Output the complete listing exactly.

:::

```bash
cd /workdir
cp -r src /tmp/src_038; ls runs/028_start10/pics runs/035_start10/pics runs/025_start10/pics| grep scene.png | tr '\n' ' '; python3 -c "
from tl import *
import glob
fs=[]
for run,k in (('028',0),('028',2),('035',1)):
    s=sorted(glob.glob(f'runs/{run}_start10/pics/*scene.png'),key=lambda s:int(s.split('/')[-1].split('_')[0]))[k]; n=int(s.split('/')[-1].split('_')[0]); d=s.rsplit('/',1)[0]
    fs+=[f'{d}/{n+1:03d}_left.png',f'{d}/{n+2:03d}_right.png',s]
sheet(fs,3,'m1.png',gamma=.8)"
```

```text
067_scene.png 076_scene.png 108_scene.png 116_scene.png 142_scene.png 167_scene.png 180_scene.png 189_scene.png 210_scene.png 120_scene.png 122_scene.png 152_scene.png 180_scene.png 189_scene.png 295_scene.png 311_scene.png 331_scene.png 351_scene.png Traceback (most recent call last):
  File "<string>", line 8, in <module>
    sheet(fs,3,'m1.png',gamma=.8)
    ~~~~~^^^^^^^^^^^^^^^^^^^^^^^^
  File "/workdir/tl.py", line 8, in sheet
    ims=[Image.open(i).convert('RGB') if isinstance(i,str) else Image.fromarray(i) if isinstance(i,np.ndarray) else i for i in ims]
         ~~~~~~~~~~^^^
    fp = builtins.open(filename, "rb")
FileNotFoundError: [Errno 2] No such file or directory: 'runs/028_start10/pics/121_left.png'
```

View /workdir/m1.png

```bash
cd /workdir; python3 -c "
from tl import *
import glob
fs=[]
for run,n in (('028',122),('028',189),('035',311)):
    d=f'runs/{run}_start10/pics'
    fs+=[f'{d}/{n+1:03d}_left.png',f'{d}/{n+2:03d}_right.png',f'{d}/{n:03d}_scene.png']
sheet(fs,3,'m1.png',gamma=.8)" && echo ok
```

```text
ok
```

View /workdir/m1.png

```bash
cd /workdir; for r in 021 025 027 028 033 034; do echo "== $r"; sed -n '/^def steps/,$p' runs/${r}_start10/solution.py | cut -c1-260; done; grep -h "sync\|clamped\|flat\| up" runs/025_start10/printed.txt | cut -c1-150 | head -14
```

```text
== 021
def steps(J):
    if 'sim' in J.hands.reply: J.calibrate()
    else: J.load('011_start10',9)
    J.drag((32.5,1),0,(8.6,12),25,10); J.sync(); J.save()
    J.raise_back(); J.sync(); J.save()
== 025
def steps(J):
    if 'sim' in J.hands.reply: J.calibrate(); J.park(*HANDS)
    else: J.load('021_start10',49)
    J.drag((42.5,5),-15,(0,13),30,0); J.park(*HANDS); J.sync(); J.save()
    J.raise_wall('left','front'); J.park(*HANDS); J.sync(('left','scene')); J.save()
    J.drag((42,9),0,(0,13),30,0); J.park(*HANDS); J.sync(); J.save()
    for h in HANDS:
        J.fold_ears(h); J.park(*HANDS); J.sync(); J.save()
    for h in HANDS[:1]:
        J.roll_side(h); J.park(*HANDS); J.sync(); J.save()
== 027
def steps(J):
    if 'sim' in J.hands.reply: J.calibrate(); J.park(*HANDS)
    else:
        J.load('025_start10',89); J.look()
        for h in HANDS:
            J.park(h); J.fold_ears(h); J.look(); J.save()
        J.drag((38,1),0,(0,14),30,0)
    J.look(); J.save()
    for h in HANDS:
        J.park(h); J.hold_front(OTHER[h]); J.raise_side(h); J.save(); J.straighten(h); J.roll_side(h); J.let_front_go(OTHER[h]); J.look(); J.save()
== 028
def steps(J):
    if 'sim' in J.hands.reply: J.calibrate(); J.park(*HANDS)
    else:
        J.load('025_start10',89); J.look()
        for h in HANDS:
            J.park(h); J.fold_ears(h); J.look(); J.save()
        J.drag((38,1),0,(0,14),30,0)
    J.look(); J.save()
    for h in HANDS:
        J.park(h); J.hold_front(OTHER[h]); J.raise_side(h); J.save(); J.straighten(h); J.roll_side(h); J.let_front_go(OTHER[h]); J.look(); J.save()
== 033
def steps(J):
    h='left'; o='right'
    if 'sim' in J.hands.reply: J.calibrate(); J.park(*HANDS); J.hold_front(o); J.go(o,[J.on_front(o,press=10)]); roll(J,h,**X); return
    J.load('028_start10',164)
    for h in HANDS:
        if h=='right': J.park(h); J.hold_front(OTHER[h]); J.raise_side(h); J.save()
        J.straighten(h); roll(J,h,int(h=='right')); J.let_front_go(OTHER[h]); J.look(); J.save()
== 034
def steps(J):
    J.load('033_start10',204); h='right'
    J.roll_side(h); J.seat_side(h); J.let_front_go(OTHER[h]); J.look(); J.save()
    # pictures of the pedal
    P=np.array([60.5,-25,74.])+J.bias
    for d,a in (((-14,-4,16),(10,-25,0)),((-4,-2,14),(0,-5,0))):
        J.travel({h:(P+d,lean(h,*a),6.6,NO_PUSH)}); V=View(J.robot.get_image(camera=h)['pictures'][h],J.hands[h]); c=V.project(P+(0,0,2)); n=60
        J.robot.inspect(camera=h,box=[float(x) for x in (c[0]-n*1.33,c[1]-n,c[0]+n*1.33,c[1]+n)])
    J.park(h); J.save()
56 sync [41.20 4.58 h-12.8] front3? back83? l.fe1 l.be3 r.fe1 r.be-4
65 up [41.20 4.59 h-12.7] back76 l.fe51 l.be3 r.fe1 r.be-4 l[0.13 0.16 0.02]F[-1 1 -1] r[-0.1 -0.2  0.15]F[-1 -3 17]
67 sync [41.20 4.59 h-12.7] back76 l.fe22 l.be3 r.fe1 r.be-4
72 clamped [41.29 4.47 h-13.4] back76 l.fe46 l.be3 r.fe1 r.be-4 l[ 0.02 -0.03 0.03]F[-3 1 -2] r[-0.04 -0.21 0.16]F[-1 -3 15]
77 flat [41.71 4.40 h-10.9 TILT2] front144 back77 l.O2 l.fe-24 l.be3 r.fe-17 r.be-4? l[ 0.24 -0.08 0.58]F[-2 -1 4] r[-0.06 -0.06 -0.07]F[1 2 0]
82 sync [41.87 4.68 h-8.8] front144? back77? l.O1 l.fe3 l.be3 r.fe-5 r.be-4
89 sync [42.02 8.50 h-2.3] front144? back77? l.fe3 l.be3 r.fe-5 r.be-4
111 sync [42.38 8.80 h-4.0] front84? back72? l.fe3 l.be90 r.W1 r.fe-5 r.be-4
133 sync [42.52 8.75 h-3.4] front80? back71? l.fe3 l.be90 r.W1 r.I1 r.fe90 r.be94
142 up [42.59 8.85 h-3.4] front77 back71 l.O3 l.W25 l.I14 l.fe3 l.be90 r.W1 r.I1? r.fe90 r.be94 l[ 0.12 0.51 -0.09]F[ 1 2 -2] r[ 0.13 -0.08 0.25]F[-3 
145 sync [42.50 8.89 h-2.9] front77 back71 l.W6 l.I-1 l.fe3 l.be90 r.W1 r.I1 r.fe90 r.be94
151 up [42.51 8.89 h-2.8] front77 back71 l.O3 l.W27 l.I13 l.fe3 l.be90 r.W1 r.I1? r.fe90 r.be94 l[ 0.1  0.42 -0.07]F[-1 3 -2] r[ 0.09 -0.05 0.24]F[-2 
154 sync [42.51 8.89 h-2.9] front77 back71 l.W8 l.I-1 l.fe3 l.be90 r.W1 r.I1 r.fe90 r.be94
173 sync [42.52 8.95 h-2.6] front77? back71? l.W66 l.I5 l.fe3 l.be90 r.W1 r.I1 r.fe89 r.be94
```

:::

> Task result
```bash
cd /workdir
cp -r src /tmp/src_038; ls runs/028_start10/pics runs/035_start10/pics runs/025_start10/pics| grep scene.png | tr '\n' ' '; python3 -c "
from tl import *
import glob
fs=[]
for run,k in (('028',0),('028',2),('035',1)):
    s=sorted(glob.glob(f'runs/{run}_start10/pics/*scene.png'),key=lambda s:int(s.split('/')[-1].split('_')[0]))[k]; n=int(s.split('/')[-1].split('_')[0]); d=s.rsplit('/',1)[0]
    fs+=[f'{d}/{n+1:03d}_left.png',f'{d}/{n+2:03d}_right.png',s]
sheet(fs,3,'m1.png',gamma=.8)"
```

```text
067_scene.png 076_scene.png 108_scene.png 116_scene.png 142_scene.png 167_scene.png 180_scene.png 189_scene.png 210_scene.png 120_scene.png 122_scene.png 152_scene.png 180_scene.png 189_scene.png 295_scene.png 311_scene.png 331_scene.png 351_scene.png Traceback (most recent call last):
  File "<string>", line 8, in <module>
    sheet(fs,3,'m1.png',gamma=.8)
    ~~~~~^^^^^^^^^^^^^^^^^^^^^^^^
  File "/workdir/tl.py", line 8, in sheet
    ims=[Image.open(i).convert('RGB') if isinstance(i,str) else Image.fromarray(i) if isinstance(i,np.ndarray) else i for i in ims]
         ~~~~~~~~~~^^^
    fp = builtins.open(filename, "rb")
FileNotFoundError: [Errno 2] No such file or directory: 'runs/028_start10/pics/121_left.png'
```

View /workdir/m1.png

```bash
cd /workdir; python3 -c "
from tl import *
import glob
fs=[]
for run,n in (('028',122),('028',189),('035',311)):
    d=f'runs/{run}_start10/pics'
    fs+=[f'{d}/{n+1:03d}_left.png',f'{d}/{n+2:03d}_right.png',f'{d}/{n:03d}_scene.png']
sheet(fs,3,'m1.png',gamma=.8)" && echo ok
```

```text
ok
```

View /workdir/m1.png

```bash
cd /workdir; for r in 021 025 027 028 033 034; do echo "== $r"; sed -n '/^def steps/,$p' runs/${r}_start10/solution.py | cut -c1-260; done; grep -h "sync\|clamped\|flat\| up" runs/025_start10/printed.txt | cut -c1-150 | head -14
```

```text
== 021
def steps(J):
    if 'sim' in J.hands.reply: J.calibrate()
    else: J.load('011_start10',9)
    J.drag((32.5,1),0,(8.6,12),25,10); J.sync(); J.save()
    J.raise_back(); J.sync(); J.save()
== 025
def steps(J):
    if 'sim' in J.hands.reply: J.calibrate(); J.park(*HANDS)
    else: J.load('021_start10',49)
    J.drag((42.5,5),-15,(0,13),30,0); J.park(*HANDS); J.sync(); J.save()
    J.raise_wall('left','front'); J.park(*HANDS); J.sync(('left','scene')); J.save()
    J.drag((42,9),0,(0,13),30,0); J.park(*HANDS); J.sync(); J.save()
    for h in HANDS:
        J.fold_ears(h); J.park(*HANDS); J.sync(); J.save()
    for h in HANDS[:1]:
        J.roll_side(h); J.park(*HANDS); J.sync(); J.save()
== 027
def steps(J):
    if 'sim' in J.hands.reply: J.calibrate(); J.park(*HANDS)
    else:
        J.load('025_start10',89); J.look()
        for h in HANDS:
            J.park(h); J.fold_ears(h); J.look(); J.save()
        J.drag((38,1),0,(0,14),30,0)
    J.look(); J.save()
    for h in HANDS:
        J.park(h); J.hold_front(OTHER[h]); J.raise_side(h); J.save(); J.straighten(h); J.roll_side(h); J.let_front_go(OTHER[h]); J.look(); J.save()
== 028
def steps(J):
    if 'sim' in J.hands.reply: J.calibrate(); J.park(*HANDS)
    else:
        J.load('025_start10',89); J.look()
        for h in HANDS:
            J.park(h); J.fold_ears(h); J.look(); J.save()
        J.drag((38,1),0,(0,14),30,0)
    J.look(); J.save()
    for h in HANDS:
        J.park(h); J.hold_front(OTHER[h]); J.raise_side(h); J.save(); J.straighten(h); J.roll_side(h); J.let_front_go(OTHER[h]); J.look(); J.save()
== 033
def steps(J):
    h='left'; o='right'
    if 'sim' in J.hands.reply: J.calibrate(); J.park(*HANDS); J.hold_front(o); J.go(o,[J.on_front(o,press=10)]); roll(J,h,**X); return
    J.load('028_start10',164)
    for h in HANDS:
        if h=='right': J.park(h); J.hold_front(OTHER[h]); J.raise_side(h); J.save()
        J.straighten(h); roll(J,h,int(h=='right')); J.let_front_go(OTHER[h]); J.look(); J.save()
== 034
def steps(J):
    J.load('033_start10',204); h='right'
    J.roll_side(h); J.seat_side(h); J.let_front_go(OTHER[h]); J.look(); J.save()
    # pictures of the pedal
    P=np.array([60.5,-25,74.])+J.bias
    for d,a in (((-14,-4,16),(10,-25,0)),((-4,-2,14),(0,-5,0))):
        J.travel({h:(P+d,lean(h,*a),6.6,NO_PUSH)}); V=View(J.robot.get_image(camera=h)['pictures'][h],J.hands[h]); c=V.project(P+(0,0,2)); n=60
        J.robot.inspect(camera=h,box=[float(x) for x in (c[0]-n*1.33,c[1]-n,c[0]+n*1.33,c[1]+n)])
    J.park(h); J.save()
56 sync [41.20 4.58 h-12.8] front3? back83? l.fe1 l.be3 r.fe1 r.be-4
65 up [41.20 4.59 h-12.7] back76 l.fe51 l.be3 r.fe1 r.be-4 l[0.13 0.16 0.02]F[-1 1 -1] r[-0.1 -0.2  0.15]F[-1 -3 17]
67 sync [41.20 4.59 h-12.7] back76 l.fe22 l.be3 r.fe1 r.be-4
72 clamped [41.29 4.47 h-13.4] back76 l.fe46 l.be3 r.fe1 r.be-4 l[ 0.02 -0.03 0.03]F[-3 1 -2] r[-0.04 -0.21 0.16]F[-1 -3 15]
77 flat [41.71 4.40 h-10.9 TILT2] front144 back77 l.O2 l.fe-24 l.be3 r.fe-17 r.be-4? l[ 0.24 -0.08 0.58]F[-2 -1 4] r[-0.06 -0.06 -0.07]F[1 2 0]
82 sync [41.87 4.68 h-8.8] front144? back77? l.O1 l.fe3 l.be3 r.fe-5 r.be-4
89 sync [42.02 8.50 h-2.3] front144? back77? l.fe3 l.be3 r.fe-5 r.be-4
111 sync [42.38 8.80 h-4.0] front84? back72? l.fe3 l.be90 r.W1 r.fe-5 r.be-4
133 sync [42.52 8.75 h-3.4] front80? back71? l.fe3 l.be90 r.W1 r.I1 r.fe90 r.be94
142 up [42.59 8.85 h-3.4] front77 back71 l.O3 l.W25 l.I14 l.fe3 l.be90 r.W1 r.I1? r.fe90 r.be94 l[ 0.12 0.51 -0.09]F[ 1 2 -2] r[ 0.13 -0.08 0.25]F[-3 
145 sync [42.50 8.89 h-2.9] front77 back71 l.W6 l.I-1 l.fe3 l.be90 r.W1 r.I1 r.fe90 r.be94
151 up [42.51 8.89 h-2.8] front77 back71 l.O3 l.W27 l.I13 l.fe3 l.be90 r.W1 r.I1? r.fe90 r.be94 l[ 0.1  0.42 -0.07]F[-1 3 -2] r[ 0.09 -0.05 0.24]F[-2 
154 sync [42.51 8.89 h-2.9] front77 back71 l.W8 l.I-1 l.fe3 l.be90 r.W1 r.I1 r.fe90 r.be94
173 sync [42.52 8.95 h-2.6] front77? back71? l.W66 l.I5 l.fe3 l.be90 r.W1 r.I1 r.fe89 r.be94
```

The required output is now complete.